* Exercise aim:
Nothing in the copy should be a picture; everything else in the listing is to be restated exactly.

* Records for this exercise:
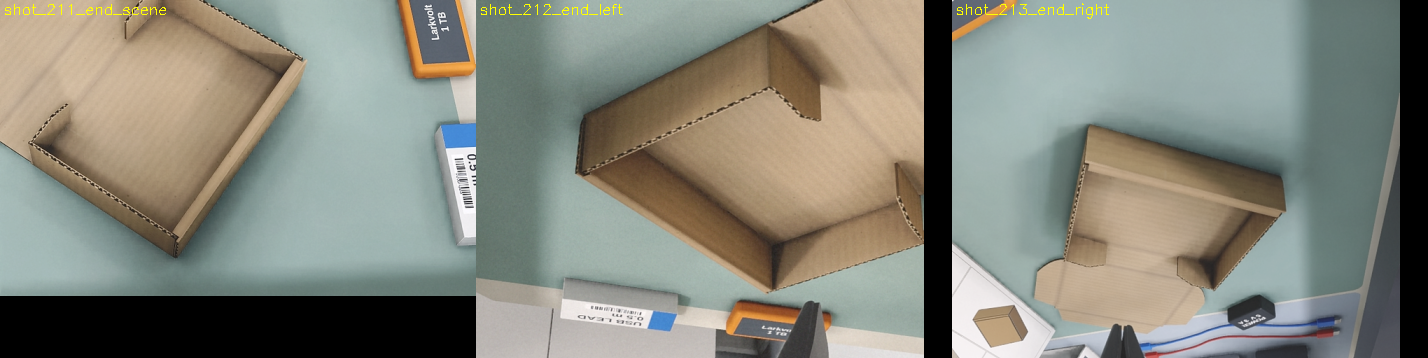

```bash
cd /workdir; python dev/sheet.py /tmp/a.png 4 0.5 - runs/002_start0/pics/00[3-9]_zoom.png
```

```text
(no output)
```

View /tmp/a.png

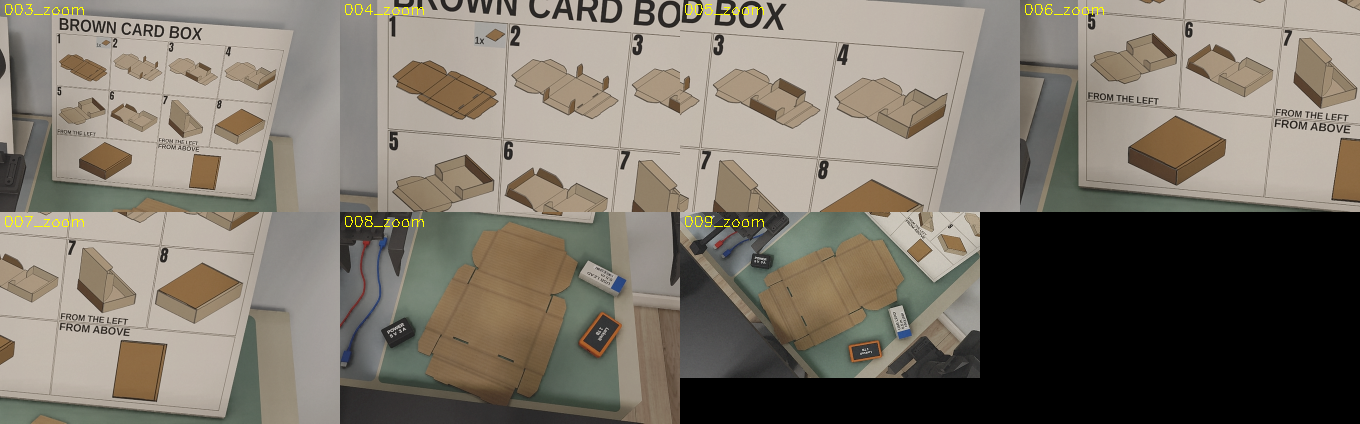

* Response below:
```bash
cd /workdir; python dev/sheet.py /tmp/a.png 4 0.5 - runs/002_start0/pics/00[3-9]_zoom.png
```

```text
(no output)
```

View /tmp/a.png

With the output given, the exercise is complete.